Et que pourrait impliquer la masculinité du canon occidental, sans parler de sa blancheur ? La portée de cette musique est-elle limitée par son  » manque de diversité ” à cet égard ? Les partisans de la Nouvelle musicologie au début du 21e siècle le pensaient certainement. (Les idées sur l’autonomie de la musique, sa capacité à se tenir seule et à être écoutée pour elle—même – idées partagées et promues par Stravinsky depuis au moins un demi—siècle – avaient alors complètement disparu.)

Pour suivre W. H. Auden, le  » problème moderne  » était lié à la tradition et à la conscience de soi, l’artiste n’étant  » plus soutenu par une tradition sans en avoir conscience. »2 Les compositeurs n’étaient plus capables de penser de manière créative — naturellement et de bonne foi, en véritables croyants — dans le langage de l’harmonie tonale et de la mélodie, les matériaux ayant été dépensés par surutilisation. (Le remède proverbial à la surutilisation, une altération constante ou une individualisation des matériaux, ne pouvait être porté que jusqu’à présent sans que le système lui-même ne se décompose.) La perte de tonalité signalait quelque chose qui s’apparentait à une perte d’innocence, une chute de grâce.

On aurait pu attendre de tout cela un caractère sur pilotis et forcé de la part des œuvres néoclassiques de Stravinsky, maisons divisées en elles-mêmes, pour ainsi dire. Mais tel n’est pas le cas. Bach pourrait difficilement être plus ouvertement présent dans la musique du XXe siècle que dans le deuxième mouvement du Capriccio de Stravinsky (1929) et dans le Concerto en mi bémol de  » Dumbarton Oaks ” (1938). Pourtant, cette musique sonne nouvelle et fraîche, pas brisée ou artificielle. L’impression acquise est celle d’une musique composée d’un seul coup, d’un seul coup d’imagination. C’est comme si la musique de Bach, séparée de celle de Stravinsky par deux siècles, avait fait partie du passé immédiat de ce dernier. Telle est sûrement la mesure du succès de cette musique, peut-être même de sa grandeur à l’ancienne.

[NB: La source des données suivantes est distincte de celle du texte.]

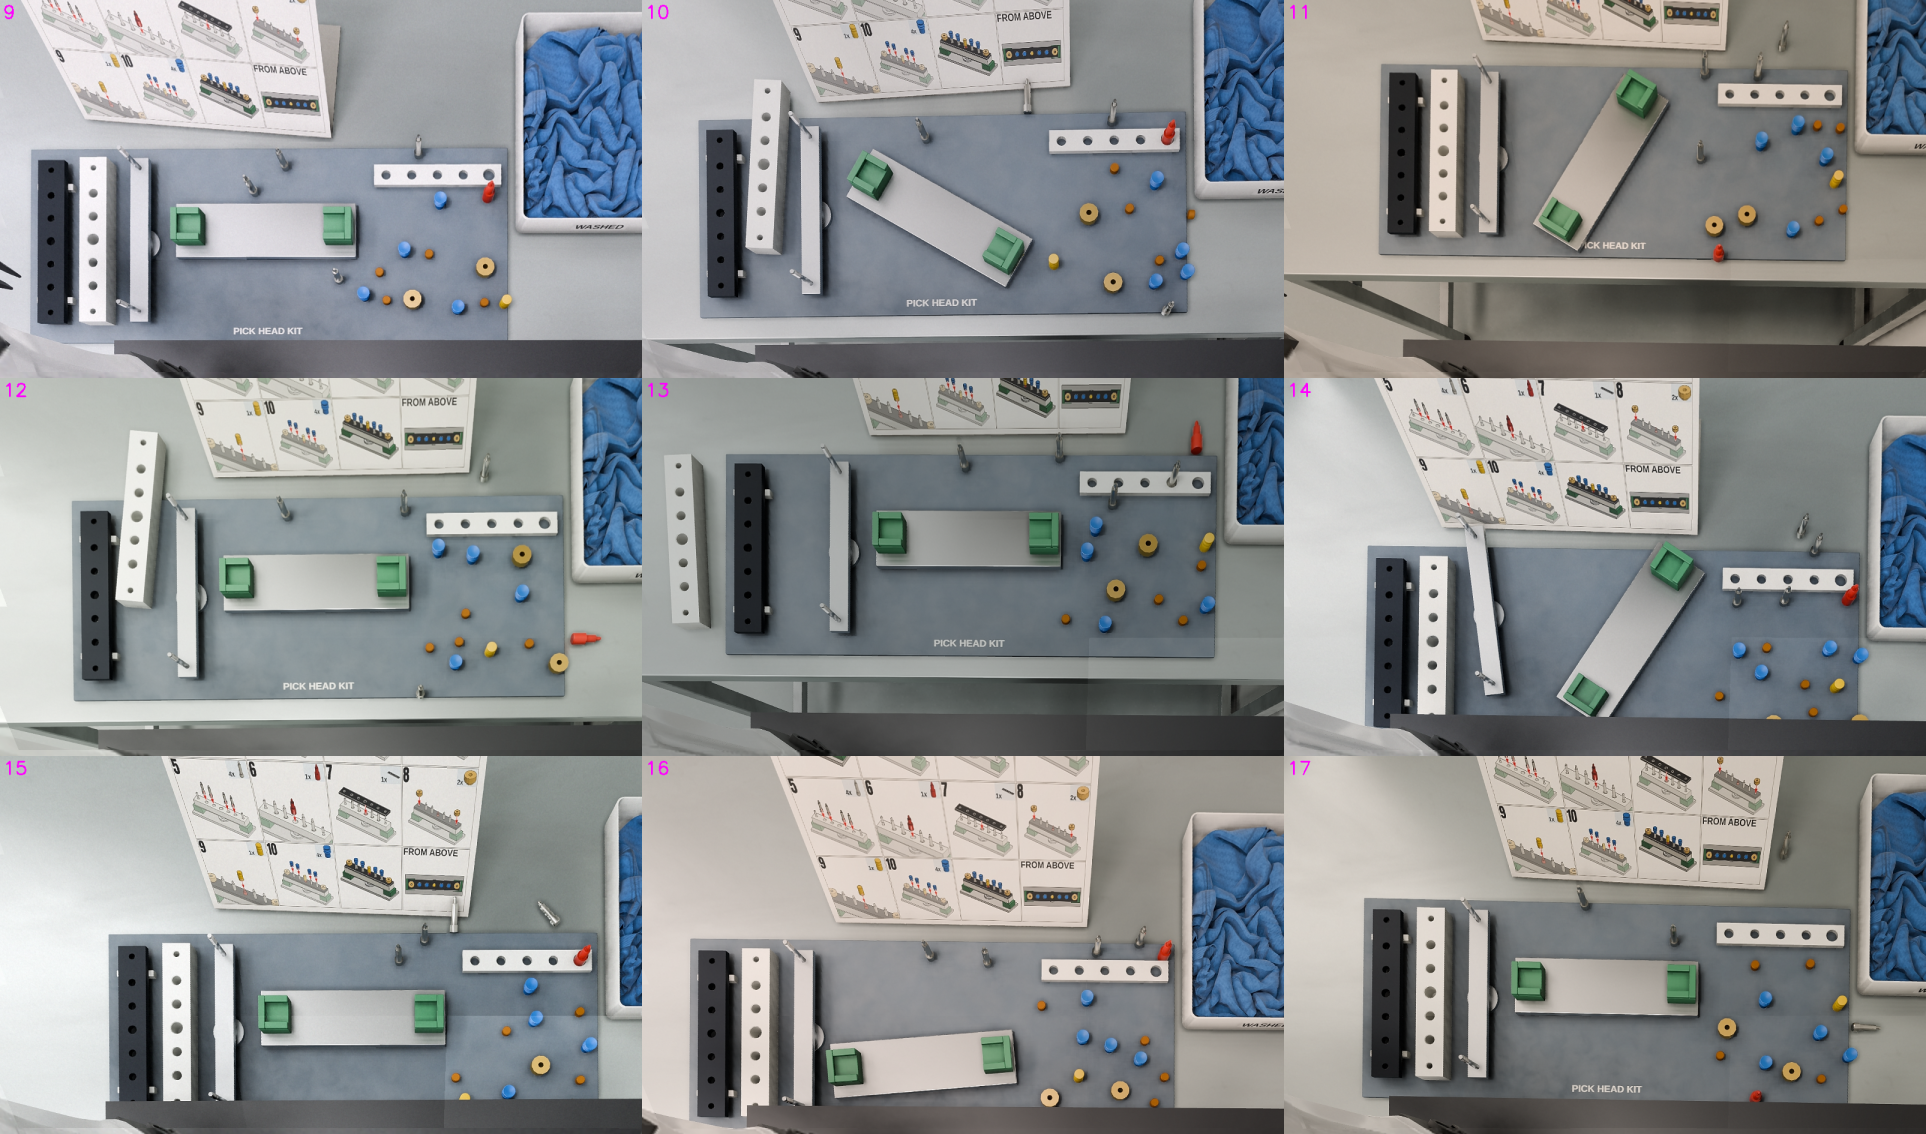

1. Fred Lerdahl, « Contraintes cognitives sur les systèmes compositionnels », dans Generative Processes in Music, éd. John A. Sloboda (Oxford, Clarendon, 1988), 231-59.
2. Voir Taruskin (2016, 509).

LECTURE SUGGÉRÉE

Pieter van den Toorn est professeur Émérite de musique à l’Université de Californie à Santa Barbara, où il a enseigné de 1990 à 2016. Il est l’auteur de La Musique d’Igor Stravinsky (1983), de Stravinsky et le Sacre du Printemps (1987), de la Musique, de la Politique et de l’Académie (1995) et, avec John McGinness, de Stravinsky et la Période russe (2012). Le professeur van den Toorn est un ancien élève de la musicienne et pédagogue française Nadia Boulanger, pendant de nombreuses années l’une des plus proches collègues et associées de Stravinsky.